Мы стояли северо-западней Москвы и вели бои местного значения. Немецкие войска к этому моменту сильно истощились. Перед всей разведкой армии возникла главная задача постоянного наблюдения за войсками противника. С нас со всех требовали привести "языка". Требовалось узнать какие силы и какие войска противника находятся перед нами. Мы постоянно организовывали вылазки, но безрезультатно. Немцы близко к себе не подпускали. Они всё время ведут пулемётный огонь, не переставая пускают осветительные ракеты.
Я снова послал группу разведчиков на территорию немцев. К утру они возвратились с несколькими мешками каких-то документов. Мы хотели их сначала сжечь.
Но наш переводчик прочитал, а затем перевёл:
- Товарищ капитан, смотрите какую папку я здесь откопал!
- Ну и что в ней примечательного?
- Эта папка ветеринарного кабинета немцев. Здесь указаны и зарегистрированы все лошади, которых лечили. Описаны, чем лошадь болела, какое лечение получала. Но самое главное из какой военной части эта лошадь прибыла. А вот, даже адреса линейных и тыловых подразделений.
- Да, Егоров, у немцев ветеринарная служба работает лучше нашей медицины.
С этими ценными фактами я пошёл в штаб. Тут меня полковник встретил с недовольным видом:
- Ну, что, капитан, бумаги твои может и хороши, но они многого не дают. Нужен язык! В который раз тебе говорю!
- Языка мы добудем, но требую устроить для этого обстрел по немцу. Без артиллерийского огня взять языка практически не возможно. Немцы стали очень осторожны, не вылезают просто так.
- Ну и сколько выстрелов, капитан, предлагаешь сделать?
- Товарищ полковник, мы прикинули триста, триста пятьдесят снарядов надо на них обрушить.
- И где я тебе столько возьму, для твоей вылазки? Никто нам столько просто так не отвалит! Такой план я должен утвердить вместе с "хозяином" армии.
На следующий день просьбу мою утвердили. Артиллерийский огонь будет, но будет и наступление. Немцев должны выгнать с плацдарма.
Всё утро наша артиллерия бомбила фрицев. Мы воспользовались этой ситуацией, взяли языка.

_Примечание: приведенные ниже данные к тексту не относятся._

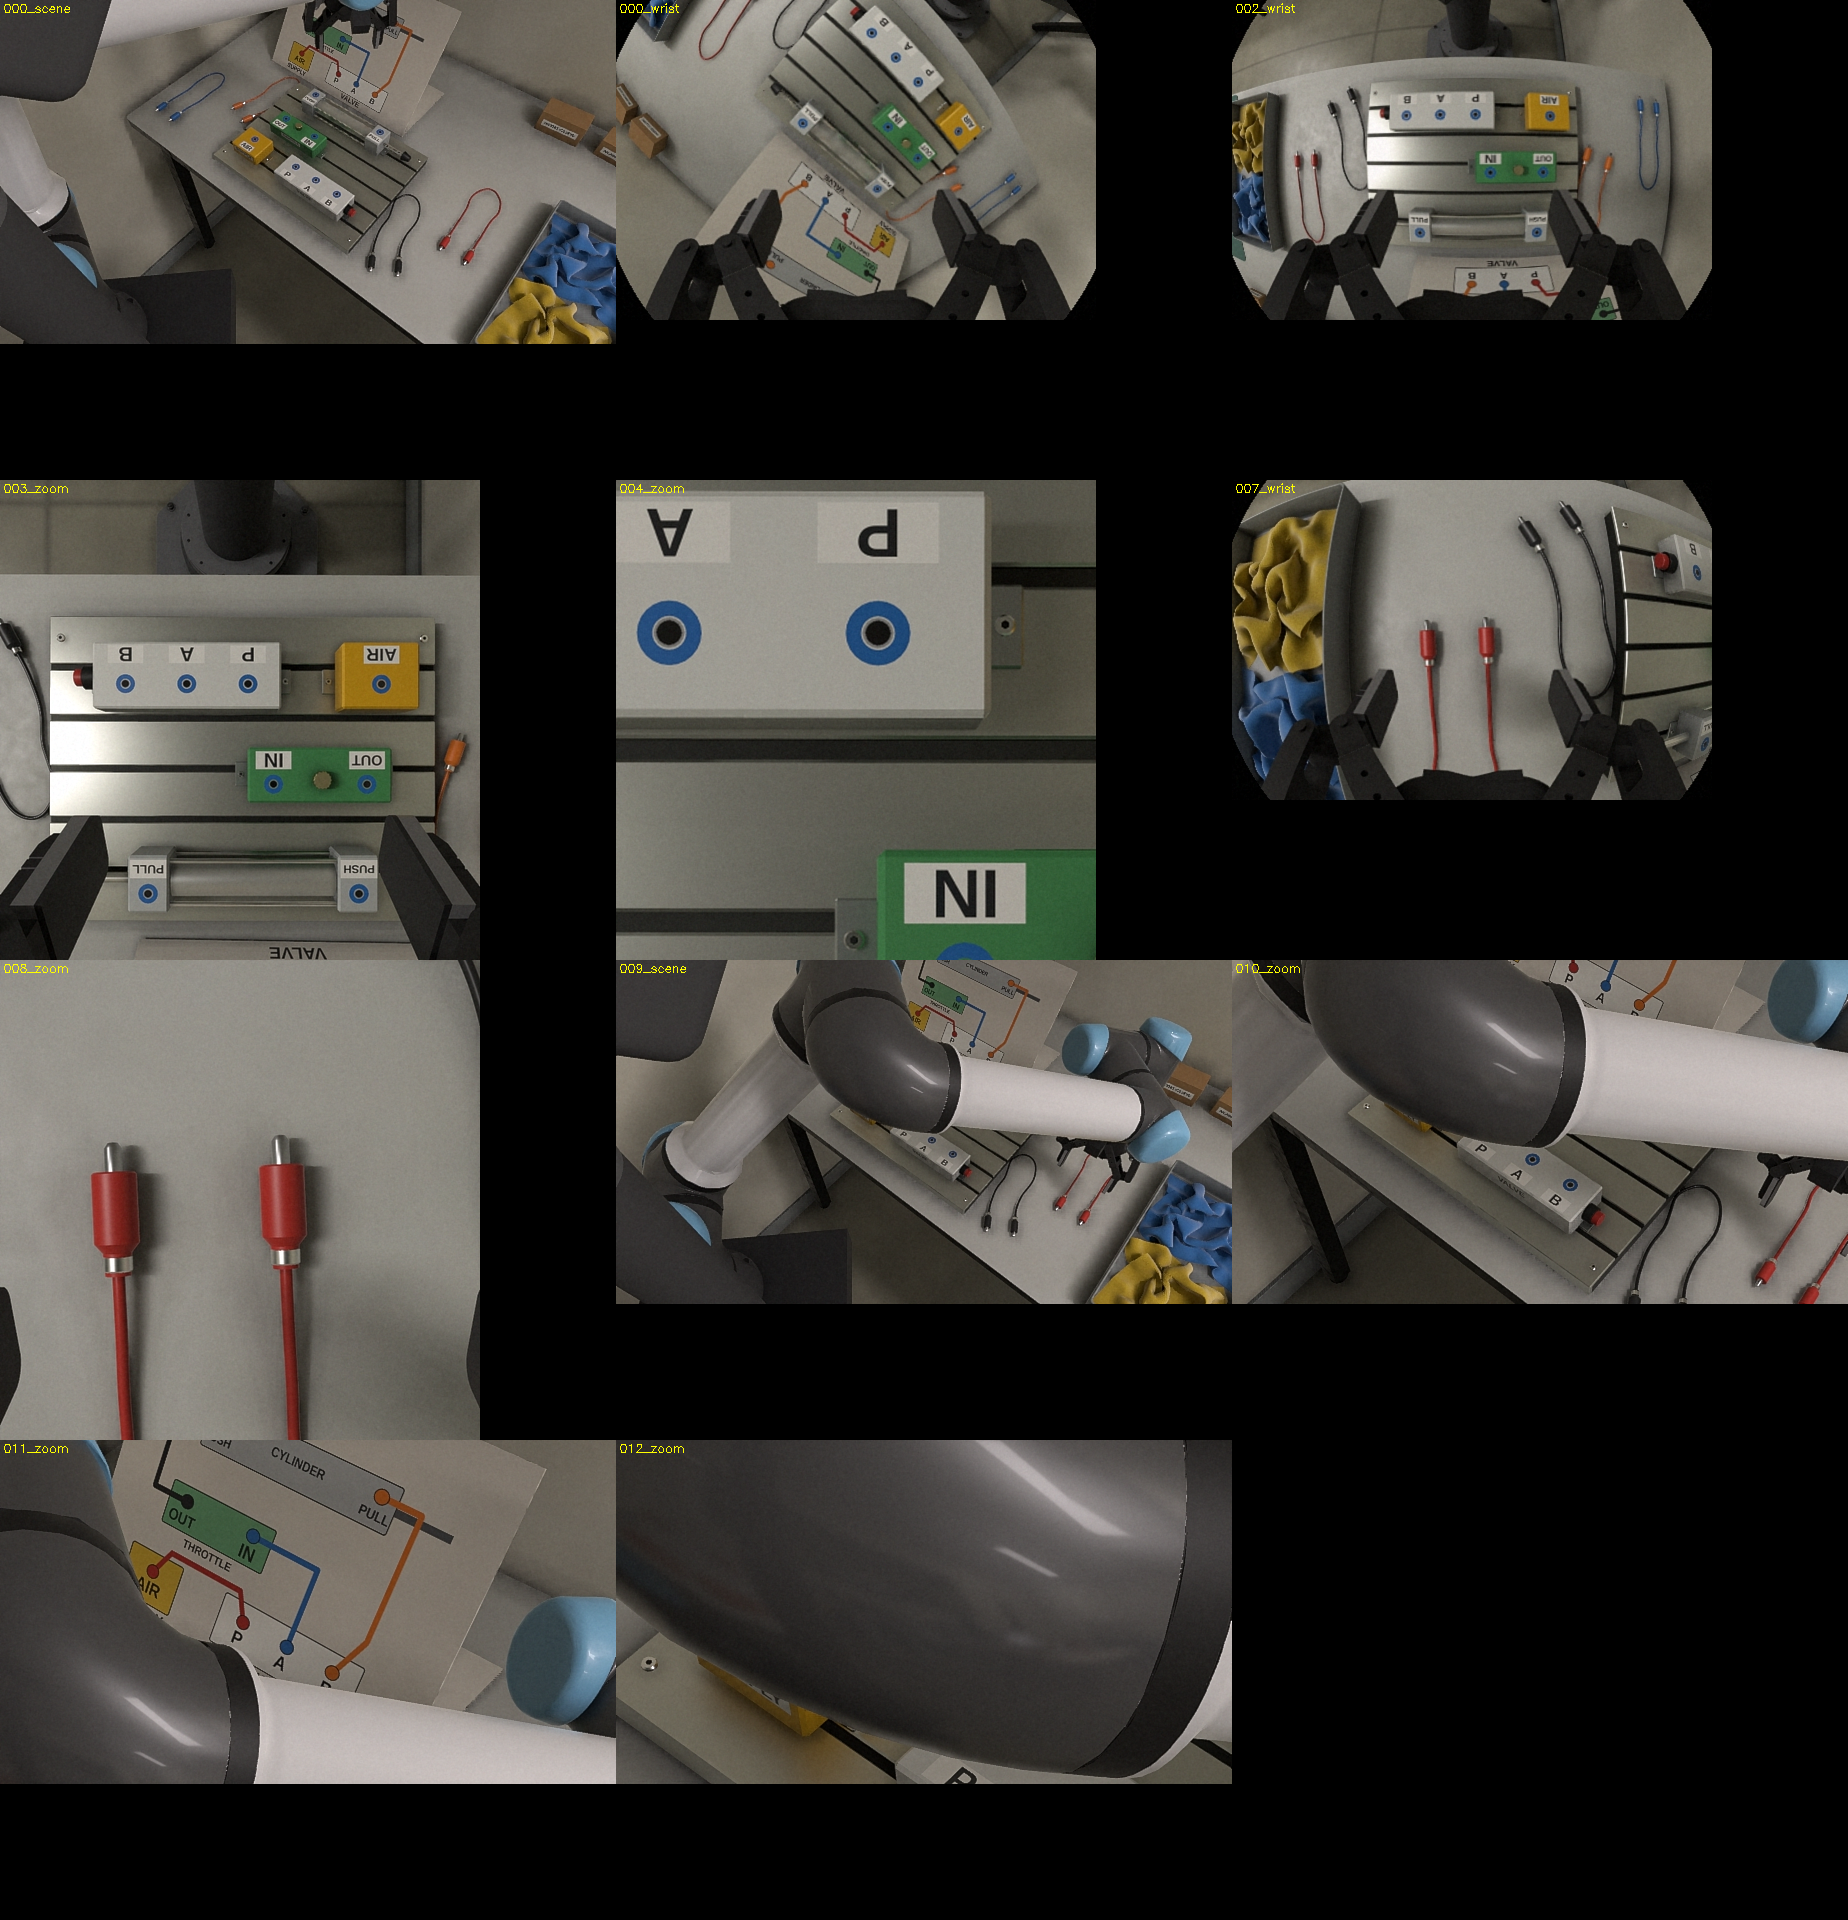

Какой-то немец вышел прямо на нас. Я схватился с ним, один на один. Он заехал мне в глаз, после чего даже синяк у меня появился. Ну а я стал его душить. Он что-то кричал, помню только его последние слова:
- Мир ист и ибэль! Мир ист и ибэль!
Когда мы его привели в штаб, то он оказался отличным языком. Служил писарем при штабе, а потом решил повоевать. Ему очень хотелось заработать медаль или орден.
Я же, в первую очередь, узнал у нашего переводчика, что он мне орал во время нашей драки. Оказалось:
- Меня тошнит, меня тошнит!
Да лошадей немцы лечат хорошо, но какая чувствительная нация. Тошнит их понимаете.